General Treatment
   
 
Dr. Best

A diabetic must restrict all foods -- not only carbohydrates, because even fat and protein foods transform into sugar in the body. For the sake of good health an long life, it is advisable for every person to be slightly underweight, but for the diabetic it is obligatory to be underweight as a preventive of serious complication.

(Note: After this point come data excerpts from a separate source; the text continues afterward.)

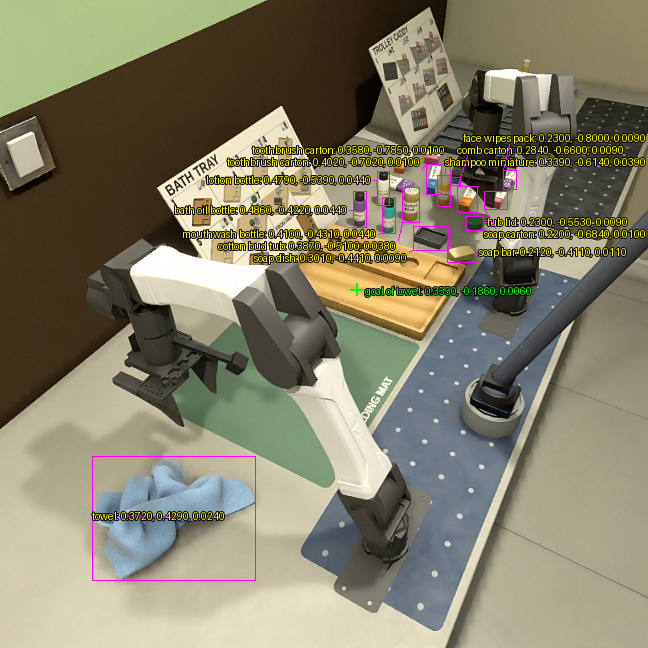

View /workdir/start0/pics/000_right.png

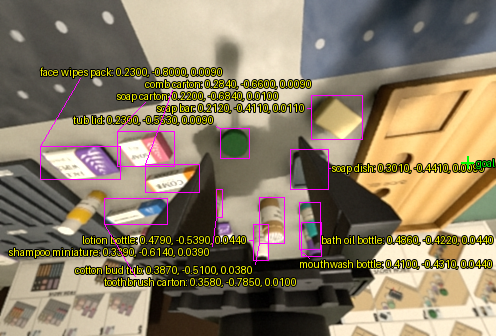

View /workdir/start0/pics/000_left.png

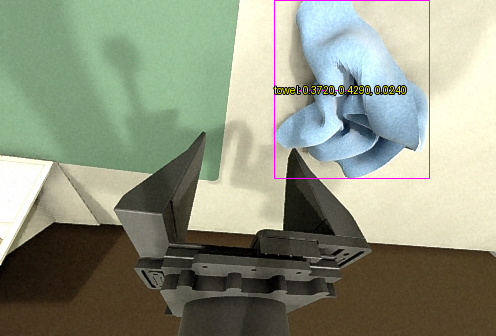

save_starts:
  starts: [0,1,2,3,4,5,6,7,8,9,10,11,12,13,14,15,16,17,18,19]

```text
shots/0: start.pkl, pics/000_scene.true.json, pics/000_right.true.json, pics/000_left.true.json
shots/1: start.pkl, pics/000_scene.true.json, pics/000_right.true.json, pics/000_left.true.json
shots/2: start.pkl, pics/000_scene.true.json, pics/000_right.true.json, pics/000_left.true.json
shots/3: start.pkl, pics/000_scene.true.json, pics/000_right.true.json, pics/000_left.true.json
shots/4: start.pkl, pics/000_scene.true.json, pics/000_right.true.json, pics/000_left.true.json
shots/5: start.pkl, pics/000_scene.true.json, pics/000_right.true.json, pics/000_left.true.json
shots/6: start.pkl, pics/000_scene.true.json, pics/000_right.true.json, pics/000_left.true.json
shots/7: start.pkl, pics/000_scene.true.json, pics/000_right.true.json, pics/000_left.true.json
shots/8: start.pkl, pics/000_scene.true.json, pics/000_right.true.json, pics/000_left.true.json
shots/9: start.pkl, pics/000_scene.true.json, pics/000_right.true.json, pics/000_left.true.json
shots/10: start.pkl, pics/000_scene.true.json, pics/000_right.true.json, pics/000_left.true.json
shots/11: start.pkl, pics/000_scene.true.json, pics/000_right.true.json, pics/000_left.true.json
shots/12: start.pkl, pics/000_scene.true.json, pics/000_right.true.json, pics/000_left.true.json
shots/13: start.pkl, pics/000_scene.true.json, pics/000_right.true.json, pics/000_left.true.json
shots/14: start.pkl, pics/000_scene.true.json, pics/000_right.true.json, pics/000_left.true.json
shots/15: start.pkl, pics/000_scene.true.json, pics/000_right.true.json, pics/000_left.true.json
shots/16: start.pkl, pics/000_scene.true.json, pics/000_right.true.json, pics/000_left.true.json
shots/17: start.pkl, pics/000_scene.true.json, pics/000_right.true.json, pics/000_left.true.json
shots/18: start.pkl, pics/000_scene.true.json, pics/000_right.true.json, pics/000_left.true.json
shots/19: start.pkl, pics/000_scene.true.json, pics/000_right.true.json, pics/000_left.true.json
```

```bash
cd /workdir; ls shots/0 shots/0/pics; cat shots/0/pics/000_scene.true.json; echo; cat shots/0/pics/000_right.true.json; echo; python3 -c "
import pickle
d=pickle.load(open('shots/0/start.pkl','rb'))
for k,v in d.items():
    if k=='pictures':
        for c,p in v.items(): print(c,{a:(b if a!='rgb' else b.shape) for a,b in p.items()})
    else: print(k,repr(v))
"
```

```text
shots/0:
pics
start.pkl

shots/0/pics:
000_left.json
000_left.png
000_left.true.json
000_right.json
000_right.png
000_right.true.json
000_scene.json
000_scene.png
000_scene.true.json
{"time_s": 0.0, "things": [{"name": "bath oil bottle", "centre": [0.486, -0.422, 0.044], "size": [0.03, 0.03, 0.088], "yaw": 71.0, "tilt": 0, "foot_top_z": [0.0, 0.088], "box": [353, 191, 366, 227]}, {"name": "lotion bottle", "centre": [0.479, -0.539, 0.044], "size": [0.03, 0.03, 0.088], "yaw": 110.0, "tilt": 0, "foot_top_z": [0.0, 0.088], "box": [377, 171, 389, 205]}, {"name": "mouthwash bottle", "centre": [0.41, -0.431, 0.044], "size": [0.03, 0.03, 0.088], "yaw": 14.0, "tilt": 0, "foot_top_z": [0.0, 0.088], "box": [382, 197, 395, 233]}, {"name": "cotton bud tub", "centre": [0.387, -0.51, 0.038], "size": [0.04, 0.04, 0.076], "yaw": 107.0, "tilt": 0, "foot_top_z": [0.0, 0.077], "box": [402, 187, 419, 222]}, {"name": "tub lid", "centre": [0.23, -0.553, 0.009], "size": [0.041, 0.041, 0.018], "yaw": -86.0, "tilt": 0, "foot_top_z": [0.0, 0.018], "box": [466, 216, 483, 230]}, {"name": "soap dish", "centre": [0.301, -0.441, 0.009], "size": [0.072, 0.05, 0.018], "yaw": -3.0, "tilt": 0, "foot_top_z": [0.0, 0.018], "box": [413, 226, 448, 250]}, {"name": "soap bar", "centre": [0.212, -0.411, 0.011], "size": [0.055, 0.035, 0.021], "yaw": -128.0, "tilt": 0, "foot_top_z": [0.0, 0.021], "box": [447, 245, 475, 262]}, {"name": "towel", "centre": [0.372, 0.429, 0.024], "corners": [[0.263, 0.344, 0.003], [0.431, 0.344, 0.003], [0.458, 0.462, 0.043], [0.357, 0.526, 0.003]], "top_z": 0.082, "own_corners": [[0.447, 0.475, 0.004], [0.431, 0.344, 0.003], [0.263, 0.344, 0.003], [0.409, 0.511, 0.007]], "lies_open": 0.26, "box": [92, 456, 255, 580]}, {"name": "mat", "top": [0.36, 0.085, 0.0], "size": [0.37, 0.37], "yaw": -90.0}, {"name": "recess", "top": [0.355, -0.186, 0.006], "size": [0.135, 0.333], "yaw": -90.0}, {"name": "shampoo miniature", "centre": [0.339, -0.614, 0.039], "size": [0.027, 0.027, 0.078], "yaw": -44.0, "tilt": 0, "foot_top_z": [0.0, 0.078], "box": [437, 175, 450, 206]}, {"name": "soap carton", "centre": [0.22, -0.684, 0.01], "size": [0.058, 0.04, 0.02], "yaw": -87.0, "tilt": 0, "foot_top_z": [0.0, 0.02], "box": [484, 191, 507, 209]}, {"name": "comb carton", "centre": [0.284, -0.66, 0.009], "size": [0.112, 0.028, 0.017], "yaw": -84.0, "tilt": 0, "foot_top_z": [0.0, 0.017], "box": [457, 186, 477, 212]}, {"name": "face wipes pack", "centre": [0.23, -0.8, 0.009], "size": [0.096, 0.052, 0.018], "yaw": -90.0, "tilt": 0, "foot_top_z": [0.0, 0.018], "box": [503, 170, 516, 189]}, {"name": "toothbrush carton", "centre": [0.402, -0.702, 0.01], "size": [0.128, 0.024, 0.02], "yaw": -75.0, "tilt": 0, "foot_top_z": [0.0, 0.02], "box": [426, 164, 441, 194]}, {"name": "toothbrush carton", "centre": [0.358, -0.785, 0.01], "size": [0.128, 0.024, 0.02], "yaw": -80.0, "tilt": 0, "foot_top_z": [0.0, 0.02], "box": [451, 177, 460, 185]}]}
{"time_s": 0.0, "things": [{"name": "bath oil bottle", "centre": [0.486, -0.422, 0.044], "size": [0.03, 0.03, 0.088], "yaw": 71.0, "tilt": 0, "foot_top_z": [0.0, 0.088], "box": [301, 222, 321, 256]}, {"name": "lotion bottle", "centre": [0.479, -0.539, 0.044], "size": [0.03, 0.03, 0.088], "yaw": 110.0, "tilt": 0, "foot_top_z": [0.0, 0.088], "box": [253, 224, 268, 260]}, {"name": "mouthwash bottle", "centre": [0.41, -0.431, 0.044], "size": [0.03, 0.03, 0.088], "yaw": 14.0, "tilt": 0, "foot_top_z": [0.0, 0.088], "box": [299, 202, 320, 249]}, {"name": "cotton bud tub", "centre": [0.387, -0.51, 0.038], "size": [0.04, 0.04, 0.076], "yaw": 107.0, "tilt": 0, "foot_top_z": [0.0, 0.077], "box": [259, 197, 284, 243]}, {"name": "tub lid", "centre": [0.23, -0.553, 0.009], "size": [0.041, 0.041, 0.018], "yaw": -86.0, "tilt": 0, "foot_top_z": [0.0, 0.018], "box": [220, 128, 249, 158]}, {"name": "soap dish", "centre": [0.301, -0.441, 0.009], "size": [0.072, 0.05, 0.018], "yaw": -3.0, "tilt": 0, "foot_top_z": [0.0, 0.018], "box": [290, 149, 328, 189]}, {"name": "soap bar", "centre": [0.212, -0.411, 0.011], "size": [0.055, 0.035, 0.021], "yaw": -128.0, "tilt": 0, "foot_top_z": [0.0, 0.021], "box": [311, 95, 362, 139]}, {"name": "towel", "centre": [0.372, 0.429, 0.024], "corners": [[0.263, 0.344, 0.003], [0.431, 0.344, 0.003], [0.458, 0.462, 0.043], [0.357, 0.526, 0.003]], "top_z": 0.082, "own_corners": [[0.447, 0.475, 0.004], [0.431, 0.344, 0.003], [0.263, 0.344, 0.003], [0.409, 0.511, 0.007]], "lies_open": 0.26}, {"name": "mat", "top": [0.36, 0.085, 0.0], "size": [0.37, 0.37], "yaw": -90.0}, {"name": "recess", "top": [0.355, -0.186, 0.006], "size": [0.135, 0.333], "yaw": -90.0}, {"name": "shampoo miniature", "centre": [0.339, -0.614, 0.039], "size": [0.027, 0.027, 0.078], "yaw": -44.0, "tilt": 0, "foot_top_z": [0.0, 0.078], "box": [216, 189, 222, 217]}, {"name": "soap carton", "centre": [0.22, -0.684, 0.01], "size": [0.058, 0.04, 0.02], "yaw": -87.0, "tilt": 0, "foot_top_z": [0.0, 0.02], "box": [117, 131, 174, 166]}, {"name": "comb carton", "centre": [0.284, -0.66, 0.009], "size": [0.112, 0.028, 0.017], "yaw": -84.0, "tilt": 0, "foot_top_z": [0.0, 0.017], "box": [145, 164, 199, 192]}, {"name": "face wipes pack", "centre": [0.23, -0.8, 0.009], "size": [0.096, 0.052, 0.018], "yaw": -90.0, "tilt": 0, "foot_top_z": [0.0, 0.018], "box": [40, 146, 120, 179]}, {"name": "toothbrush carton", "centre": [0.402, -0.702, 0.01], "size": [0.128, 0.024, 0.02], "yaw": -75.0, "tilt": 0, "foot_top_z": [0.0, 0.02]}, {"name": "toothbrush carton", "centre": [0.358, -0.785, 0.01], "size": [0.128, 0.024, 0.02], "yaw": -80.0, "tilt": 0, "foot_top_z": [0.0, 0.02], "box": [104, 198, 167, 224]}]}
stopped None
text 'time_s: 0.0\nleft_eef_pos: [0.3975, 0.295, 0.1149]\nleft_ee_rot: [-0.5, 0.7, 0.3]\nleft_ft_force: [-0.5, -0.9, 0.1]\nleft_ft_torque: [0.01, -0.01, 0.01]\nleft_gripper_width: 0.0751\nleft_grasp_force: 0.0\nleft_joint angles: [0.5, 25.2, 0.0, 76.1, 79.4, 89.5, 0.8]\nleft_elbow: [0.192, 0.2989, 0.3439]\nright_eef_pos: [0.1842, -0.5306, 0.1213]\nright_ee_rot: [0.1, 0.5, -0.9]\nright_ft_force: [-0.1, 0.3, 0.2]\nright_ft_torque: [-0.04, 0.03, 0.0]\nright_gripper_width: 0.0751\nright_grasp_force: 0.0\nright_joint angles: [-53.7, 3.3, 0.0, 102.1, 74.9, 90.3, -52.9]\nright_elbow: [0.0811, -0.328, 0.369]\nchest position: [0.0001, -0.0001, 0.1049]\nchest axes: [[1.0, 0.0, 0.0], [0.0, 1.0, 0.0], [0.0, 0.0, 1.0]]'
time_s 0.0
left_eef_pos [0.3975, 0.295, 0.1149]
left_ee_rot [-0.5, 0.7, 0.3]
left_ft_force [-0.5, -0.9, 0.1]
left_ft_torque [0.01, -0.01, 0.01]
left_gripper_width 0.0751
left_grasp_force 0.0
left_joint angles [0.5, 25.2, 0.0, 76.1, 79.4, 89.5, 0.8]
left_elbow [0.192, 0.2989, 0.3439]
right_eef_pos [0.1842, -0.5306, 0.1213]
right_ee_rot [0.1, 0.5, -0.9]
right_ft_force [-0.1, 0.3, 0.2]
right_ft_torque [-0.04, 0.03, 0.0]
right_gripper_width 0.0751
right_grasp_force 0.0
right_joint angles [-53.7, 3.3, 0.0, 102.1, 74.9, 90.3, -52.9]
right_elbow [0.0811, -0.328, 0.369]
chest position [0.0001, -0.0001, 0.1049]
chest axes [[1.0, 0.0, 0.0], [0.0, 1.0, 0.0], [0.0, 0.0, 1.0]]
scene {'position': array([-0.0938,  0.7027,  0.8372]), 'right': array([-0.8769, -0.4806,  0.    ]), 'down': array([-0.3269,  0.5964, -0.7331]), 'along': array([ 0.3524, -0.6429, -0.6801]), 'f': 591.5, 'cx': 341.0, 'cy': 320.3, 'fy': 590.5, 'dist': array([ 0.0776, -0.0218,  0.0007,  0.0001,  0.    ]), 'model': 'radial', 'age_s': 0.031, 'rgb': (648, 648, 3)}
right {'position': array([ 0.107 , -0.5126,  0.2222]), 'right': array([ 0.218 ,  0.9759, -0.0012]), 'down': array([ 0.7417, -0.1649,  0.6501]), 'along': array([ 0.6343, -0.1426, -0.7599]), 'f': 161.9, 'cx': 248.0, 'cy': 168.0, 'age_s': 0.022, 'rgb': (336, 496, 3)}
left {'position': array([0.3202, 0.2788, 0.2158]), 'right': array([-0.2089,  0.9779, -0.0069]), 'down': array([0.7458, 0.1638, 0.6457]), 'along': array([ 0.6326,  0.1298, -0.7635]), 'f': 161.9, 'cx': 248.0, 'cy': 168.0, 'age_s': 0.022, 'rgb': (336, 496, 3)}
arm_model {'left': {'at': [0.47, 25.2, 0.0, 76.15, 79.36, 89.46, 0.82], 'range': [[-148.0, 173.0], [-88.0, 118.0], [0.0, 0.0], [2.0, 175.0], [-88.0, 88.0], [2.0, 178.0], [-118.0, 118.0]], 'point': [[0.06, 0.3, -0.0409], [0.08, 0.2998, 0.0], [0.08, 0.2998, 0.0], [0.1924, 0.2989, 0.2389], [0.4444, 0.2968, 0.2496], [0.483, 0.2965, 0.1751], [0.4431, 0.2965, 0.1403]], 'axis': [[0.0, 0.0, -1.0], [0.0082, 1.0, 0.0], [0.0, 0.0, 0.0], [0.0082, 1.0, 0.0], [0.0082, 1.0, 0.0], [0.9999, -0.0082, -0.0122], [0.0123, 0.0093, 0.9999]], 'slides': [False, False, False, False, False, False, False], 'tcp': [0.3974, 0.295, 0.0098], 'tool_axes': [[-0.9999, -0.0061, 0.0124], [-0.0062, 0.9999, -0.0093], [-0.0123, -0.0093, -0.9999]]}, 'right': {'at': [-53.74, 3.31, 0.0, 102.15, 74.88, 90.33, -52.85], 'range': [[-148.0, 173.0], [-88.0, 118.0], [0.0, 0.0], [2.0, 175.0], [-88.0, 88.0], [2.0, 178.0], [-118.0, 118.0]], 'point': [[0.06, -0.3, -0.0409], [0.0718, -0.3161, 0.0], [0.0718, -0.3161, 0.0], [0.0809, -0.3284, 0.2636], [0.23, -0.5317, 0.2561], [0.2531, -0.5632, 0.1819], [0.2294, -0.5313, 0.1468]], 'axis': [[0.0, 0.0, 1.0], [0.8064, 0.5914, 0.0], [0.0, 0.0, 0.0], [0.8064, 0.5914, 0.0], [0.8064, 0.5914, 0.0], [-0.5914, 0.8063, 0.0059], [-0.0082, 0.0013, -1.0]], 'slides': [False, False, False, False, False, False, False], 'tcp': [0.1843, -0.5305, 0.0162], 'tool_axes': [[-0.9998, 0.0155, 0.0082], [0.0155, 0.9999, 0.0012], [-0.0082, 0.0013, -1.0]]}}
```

The restricted diet and insulin injections are the life saving agents in Type I diabetes. The diet is flexible and adjustable--- it should yield between 1500 and 2000 calories under normal conditions. The diet restriction is all the important treatment in diabetes.

The World Health Organisation (WHO) has issued diagnostic criteria for Diabetes Mellitus (DM) on the premise that DM is defined as the level of glycemia at which diabetes - specific complications occur rather than mark deviations from a population based mean.

The revised criterion emphasizes the fasting plasma glucose (FPG) as a reliable and convenient test for diagnosing DM in asymptomatic individuals. A random plasma glucose concentration > 200mg/dl ( 100 c.c.) accompanied by classic symptoms is sufficient for the diagnosis of DM.

Glucose tolerance is classified into 3 categories based on FPG:

FPG < 100 mg/dl --- normal.
FPG > 100 mg/dl but < 126 mg/dl impaired fasting glucose (IFG).
FPG > 126 mg/dl - it warrants diagnosis of DM.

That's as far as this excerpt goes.